I need to hear her tell me that she doesn’t hate me.
That she still loves me.
Dad snorts. “Bane doesn’t work like—”
“Within the hour!” My shout ricochets off the walls as I storm out.
4
Mercy
Forty-two.
That’s how many nails my captor drove through the sheet of plywood to secure it to the window, shutting the world out. Ten would have sufficed. Regardless, I don’t have a hope in hell of prying it off, a reality I accepted hours ago, after pacing the perimeter of this tiny bedroom until the stifling air exhausted me. After making sure there weren’t any hidden cameras, I shed my robe, the hefty terry cloth smothering in this intolerable heat.
It was around that same time that I heard the woman’s scream for the first time.
The frightened sound came from somewhere outside of the trailer—the garage, probably.
She sounded older and her cries were interspersed with pleading. There were so many “please don’ts” and “we’ll give you anythings.”
I don’t know who “we” is or what she was begging our captor not to do. Knowing that I’m not the only one trapped in this desert compound brought me a twisted comfort, but I haven’t heard her again in some time. That doesn’t bring me any comfort.
I assume she’s stuck here on Vlad Easton’s orders. I wonder what she did to earn his ire?
All I did was fall in love with his son.
With a deep breath to stifle my panic, my thoughts drift to Gabriel.

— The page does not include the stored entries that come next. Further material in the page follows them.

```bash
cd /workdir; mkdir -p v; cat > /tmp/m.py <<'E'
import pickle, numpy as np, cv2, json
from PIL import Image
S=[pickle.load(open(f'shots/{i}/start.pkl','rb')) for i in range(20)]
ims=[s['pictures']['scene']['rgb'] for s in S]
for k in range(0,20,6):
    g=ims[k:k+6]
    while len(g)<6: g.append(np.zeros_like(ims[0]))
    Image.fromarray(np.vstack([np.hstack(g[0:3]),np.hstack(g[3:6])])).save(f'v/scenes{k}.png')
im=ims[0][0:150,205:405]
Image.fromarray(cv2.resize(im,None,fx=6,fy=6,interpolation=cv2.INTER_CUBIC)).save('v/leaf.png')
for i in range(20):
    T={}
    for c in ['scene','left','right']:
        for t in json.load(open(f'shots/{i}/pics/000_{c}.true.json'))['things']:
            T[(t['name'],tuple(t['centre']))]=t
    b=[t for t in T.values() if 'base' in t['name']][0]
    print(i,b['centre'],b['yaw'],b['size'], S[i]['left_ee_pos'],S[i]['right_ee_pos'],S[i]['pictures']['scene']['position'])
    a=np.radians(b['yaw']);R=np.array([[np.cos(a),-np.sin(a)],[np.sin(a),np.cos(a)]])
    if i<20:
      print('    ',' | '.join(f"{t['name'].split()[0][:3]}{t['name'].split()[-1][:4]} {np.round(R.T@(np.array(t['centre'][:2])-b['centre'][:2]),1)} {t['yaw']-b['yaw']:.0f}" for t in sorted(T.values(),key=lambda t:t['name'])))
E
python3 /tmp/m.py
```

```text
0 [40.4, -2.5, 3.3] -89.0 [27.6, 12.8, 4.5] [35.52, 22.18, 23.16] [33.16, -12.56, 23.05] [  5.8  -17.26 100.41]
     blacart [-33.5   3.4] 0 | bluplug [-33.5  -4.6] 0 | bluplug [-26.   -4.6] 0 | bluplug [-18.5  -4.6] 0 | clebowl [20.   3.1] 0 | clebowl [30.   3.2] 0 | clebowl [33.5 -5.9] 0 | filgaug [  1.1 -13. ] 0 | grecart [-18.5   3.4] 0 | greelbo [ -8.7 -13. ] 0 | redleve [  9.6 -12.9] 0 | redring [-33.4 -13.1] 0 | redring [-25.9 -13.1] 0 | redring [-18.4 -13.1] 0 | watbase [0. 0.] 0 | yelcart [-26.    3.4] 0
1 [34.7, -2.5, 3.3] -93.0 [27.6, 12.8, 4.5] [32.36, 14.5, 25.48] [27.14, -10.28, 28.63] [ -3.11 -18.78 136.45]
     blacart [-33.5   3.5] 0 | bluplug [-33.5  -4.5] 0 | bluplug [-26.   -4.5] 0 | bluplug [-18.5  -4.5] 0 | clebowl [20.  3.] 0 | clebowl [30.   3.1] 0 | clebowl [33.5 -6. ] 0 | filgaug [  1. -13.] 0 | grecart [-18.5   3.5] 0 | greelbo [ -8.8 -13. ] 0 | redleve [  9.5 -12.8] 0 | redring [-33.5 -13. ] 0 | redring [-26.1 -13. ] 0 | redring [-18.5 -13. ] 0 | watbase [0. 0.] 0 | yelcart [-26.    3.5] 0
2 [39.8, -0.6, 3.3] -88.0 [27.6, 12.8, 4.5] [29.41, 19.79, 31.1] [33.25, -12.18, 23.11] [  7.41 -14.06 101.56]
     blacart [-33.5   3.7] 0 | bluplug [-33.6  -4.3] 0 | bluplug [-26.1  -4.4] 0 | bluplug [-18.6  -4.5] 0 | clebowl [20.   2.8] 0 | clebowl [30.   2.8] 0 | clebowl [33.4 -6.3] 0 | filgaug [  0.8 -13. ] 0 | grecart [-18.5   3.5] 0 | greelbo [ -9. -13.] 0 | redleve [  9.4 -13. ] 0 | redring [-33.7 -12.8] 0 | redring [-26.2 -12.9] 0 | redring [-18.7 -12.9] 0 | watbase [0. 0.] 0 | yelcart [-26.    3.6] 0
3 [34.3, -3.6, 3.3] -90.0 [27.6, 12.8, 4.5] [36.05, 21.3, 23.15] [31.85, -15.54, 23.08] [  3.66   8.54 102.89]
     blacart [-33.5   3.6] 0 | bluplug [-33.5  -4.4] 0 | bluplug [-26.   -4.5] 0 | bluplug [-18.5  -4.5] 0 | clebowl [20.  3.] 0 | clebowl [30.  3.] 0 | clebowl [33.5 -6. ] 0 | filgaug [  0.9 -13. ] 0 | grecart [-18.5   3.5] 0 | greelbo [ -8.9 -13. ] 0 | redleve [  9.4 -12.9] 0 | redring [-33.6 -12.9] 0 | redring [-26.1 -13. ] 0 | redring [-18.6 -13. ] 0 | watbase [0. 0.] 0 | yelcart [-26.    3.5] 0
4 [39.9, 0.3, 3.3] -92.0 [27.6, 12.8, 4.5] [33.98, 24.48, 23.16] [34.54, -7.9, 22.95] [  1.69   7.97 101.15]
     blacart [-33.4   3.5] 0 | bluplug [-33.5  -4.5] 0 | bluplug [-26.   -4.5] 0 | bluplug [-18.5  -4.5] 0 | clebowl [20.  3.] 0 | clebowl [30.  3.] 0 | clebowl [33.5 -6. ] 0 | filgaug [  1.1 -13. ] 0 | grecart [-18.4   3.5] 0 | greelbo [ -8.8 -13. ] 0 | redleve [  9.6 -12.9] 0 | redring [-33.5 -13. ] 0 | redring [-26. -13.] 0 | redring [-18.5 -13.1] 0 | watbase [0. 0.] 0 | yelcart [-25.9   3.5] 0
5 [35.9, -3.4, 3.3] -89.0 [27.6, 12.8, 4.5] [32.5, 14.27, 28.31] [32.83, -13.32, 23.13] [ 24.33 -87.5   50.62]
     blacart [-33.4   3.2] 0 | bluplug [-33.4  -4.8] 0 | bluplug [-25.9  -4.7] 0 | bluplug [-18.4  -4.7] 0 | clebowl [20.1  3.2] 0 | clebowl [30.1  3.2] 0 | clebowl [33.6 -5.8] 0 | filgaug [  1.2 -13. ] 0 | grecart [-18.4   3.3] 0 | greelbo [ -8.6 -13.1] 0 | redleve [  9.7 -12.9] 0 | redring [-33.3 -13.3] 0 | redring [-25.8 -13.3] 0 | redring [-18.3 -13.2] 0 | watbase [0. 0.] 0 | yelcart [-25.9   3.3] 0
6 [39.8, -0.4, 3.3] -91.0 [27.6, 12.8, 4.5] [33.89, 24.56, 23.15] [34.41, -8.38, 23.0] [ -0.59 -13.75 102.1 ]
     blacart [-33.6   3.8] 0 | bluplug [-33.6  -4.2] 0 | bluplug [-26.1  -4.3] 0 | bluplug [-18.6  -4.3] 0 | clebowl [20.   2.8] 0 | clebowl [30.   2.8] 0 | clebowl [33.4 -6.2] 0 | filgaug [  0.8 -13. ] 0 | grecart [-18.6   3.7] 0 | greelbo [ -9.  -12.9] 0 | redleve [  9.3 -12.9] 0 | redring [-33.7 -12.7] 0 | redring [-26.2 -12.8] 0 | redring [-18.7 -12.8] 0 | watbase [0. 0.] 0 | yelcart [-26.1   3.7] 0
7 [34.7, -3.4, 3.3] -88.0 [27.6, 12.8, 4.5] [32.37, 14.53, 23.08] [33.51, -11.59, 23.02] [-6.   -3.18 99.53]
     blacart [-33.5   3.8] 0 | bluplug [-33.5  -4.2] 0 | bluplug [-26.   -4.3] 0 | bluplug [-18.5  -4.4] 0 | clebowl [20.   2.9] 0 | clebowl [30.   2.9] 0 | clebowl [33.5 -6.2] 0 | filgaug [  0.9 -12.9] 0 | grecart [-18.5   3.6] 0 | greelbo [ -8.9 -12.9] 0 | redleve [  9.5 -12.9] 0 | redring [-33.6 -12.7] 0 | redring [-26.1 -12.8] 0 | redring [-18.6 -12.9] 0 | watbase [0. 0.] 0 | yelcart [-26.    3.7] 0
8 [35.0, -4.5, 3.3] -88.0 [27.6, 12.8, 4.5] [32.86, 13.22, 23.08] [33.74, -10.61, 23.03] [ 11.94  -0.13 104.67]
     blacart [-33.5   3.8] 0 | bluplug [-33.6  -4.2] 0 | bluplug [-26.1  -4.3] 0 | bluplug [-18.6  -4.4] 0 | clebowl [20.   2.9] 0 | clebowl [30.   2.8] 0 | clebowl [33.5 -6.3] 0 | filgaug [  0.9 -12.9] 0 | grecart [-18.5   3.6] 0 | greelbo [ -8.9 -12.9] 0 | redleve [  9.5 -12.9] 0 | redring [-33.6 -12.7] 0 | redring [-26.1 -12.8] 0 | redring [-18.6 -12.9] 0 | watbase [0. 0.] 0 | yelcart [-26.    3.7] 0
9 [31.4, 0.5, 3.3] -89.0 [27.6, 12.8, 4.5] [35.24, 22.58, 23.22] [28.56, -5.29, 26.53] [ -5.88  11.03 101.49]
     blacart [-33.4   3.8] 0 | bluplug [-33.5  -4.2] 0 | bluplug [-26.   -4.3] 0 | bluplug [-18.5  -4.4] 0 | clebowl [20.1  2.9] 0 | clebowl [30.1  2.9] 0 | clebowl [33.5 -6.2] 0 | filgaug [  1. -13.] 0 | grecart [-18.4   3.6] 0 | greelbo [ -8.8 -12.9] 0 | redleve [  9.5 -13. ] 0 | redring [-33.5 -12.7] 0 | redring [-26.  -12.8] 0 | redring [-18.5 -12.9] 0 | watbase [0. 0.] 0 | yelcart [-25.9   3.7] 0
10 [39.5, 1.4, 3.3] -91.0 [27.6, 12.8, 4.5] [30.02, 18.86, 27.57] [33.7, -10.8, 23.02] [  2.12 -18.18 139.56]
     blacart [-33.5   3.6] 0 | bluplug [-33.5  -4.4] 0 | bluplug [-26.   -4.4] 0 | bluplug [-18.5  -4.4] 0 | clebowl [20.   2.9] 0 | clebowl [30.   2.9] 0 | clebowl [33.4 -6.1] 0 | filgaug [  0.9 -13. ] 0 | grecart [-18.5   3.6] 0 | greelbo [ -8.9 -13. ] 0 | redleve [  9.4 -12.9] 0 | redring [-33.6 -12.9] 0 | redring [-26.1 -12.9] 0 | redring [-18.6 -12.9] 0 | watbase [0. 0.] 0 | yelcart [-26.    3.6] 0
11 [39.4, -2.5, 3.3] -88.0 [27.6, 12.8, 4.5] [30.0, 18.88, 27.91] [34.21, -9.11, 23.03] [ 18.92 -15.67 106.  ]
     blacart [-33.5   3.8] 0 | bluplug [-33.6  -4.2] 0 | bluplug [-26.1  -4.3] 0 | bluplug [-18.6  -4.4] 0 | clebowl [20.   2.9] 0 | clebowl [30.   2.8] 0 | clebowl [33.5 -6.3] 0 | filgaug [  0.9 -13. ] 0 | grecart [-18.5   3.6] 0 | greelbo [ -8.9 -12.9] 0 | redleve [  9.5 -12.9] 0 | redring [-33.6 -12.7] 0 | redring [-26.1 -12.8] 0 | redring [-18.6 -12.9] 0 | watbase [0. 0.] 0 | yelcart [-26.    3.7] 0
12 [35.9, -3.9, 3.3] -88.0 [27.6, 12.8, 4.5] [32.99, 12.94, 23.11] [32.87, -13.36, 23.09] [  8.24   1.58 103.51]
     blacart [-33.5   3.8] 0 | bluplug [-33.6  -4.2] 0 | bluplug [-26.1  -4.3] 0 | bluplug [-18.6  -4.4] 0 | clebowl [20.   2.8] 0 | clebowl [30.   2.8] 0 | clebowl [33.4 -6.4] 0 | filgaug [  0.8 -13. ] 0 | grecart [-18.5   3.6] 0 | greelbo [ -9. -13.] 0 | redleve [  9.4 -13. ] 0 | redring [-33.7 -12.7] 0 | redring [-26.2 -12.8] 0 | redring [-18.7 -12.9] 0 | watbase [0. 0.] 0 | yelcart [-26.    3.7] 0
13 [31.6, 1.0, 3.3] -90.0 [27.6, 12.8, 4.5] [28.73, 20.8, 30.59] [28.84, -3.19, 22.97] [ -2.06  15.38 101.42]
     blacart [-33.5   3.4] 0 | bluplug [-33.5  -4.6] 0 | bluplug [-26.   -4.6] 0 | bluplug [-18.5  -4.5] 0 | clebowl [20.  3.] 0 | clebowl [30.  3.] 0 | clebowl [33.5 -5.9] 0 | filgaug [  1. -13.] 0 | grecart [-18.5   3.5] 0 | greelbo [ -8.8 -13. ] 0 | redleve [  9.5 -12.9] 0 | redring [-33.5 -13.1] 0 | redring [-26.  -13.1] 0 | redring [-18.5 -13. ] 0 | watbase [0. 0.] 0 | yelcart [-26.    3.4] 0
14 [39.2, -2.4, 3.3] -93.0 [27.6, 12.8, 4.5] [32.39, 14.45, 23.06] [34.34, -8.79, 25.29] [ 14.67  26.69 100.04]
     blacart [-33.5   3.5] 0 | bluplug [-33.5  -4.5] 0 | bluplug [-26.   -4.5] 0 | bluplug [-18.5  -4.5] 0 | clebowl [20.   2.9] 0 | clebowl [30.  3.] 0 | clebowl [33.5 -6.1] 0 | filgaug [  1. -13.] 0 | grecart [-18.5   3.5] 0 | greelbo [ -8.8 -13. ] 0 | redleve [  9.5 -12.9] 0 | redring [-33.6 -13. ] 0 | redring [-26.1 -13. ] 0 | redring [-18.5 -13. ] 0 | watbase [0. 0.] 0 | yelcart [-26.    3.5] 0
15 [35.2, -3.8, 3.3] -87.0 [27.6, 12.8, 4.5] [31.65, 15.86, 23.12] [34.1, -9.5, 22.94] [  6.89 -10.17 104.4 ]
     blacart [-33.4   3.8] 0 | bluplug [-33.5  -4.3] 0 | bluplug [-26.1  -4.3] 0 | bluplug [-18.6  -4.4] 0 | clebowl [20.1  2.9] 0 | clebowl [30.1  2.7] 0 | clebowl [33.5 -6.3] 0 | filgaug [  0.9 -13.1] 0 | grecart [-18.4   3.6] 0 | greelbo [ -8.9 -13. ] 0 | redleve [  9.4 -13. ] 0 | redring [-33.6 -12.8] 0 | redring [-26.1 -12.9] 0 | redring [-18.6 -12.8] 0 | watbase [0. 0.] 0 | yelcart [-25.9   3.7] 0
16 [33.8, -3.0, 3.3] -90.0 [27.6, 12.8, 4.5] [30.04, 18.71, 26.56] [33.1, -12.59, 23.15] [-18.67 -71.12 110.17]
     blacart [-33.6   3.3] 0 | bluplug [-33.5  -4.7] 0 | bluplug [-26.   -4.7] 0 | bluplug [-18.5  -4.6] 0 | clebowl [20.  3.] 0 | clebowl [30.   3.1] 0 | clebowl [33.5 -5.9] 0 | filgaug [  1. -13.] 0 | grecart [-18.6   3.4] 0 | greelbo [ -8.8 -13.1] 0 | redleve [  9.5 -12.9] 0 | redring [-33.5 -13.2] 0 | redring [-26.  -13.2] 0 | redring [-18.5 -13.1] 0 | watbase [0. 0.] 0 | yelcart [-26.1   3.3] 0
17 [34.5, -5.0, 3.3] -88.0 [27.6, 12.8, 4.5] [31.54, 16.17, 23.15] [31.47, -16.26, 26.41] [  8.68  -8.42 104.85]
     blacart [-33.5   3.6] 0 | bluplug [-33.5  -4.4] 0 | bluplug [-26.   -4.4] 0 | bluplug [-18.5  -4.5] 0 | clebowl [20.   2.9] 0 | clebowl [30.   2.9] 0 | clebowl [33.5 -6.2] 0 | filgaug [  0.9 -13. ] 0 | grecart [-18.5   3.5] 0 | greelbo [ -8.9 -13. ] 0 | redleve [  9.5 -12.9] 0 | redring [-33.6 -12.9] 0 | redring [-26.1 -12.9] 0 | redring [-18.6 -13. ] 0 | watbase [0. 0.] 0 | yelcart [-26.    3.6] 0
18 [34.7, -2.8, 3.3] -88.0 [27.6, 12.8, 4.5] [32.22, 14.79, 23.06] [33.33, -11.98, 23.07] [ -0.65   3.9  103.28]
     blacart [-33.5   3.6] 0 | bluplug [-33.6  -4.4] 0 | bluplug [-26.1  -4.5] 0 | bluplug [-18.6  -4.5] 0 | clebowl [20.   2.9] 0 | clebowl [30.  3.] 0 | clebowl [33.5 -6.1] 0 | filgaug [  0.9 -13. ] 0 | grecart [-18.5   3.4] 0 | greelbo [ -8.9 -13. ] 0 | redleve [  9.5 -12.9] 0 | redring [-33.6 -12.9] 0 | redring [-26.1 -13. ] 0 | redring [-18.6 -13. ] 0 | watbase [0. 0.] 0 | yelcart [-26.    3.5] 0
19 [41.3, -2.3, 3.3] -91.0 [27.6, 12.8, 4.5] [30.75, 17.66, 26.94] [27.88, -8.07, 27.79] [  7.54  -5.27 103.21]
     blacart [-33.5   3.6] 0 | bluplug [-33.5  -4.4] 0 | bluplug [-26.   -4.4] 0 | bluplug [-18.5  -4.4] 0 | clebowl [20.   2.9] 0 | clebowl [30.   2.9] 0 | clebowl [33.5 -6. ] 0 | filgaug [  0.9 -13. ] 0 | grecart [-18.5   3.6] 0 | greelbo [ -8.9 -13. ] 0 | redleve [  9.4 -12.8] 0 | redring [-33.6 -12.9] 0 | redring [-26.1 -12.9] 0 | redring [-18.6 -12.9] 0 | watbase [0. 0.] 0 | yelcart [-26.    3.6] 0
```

He must know by now that I’ve been taken, and I’m sure he’s beyond livid. But has he figured out that it’s his own father directing this psychopath?
He’ll find me and get me out of here. I know he will. For all Gabriel’s faults—and he has many—he has always protected me in his own way. Will he get the police involved though? No, not likely and especially not after what happened in the penthouse last night.
But he’s probably already running around with his team of bodyguards, on the phone with his P.I, breaking all kinds of laws and throwing money at people for information. Someone must have seen something. Me, carried into the van. Cameras that caught the plates. Anything.
Gabriel will save me. I just need to be patient.
I check the plastic water bottle in my grip. The amount left in it hasn’t changed—a mouthful. It was full when he locked me in here and I’ve been savoring it over the hours. I’m not eager to use the bucket in the corner—presumably the restroom. Also, I have no idea how long it’ll be before I get another. This guy doesn’t seem like the type to be too concerned about keeping me hydrated.
An ear-piercing shriek slices through the silence.
My heart begins to race. It’s that woman again, only it’s a different sound than the last round of screams, laced less with fear and more with horror.
I hold my breath and listen for some clue about who she is, and why she’s trapped here, too.
Another shriek punctures the desert’s quiet soon after, this one more desperate.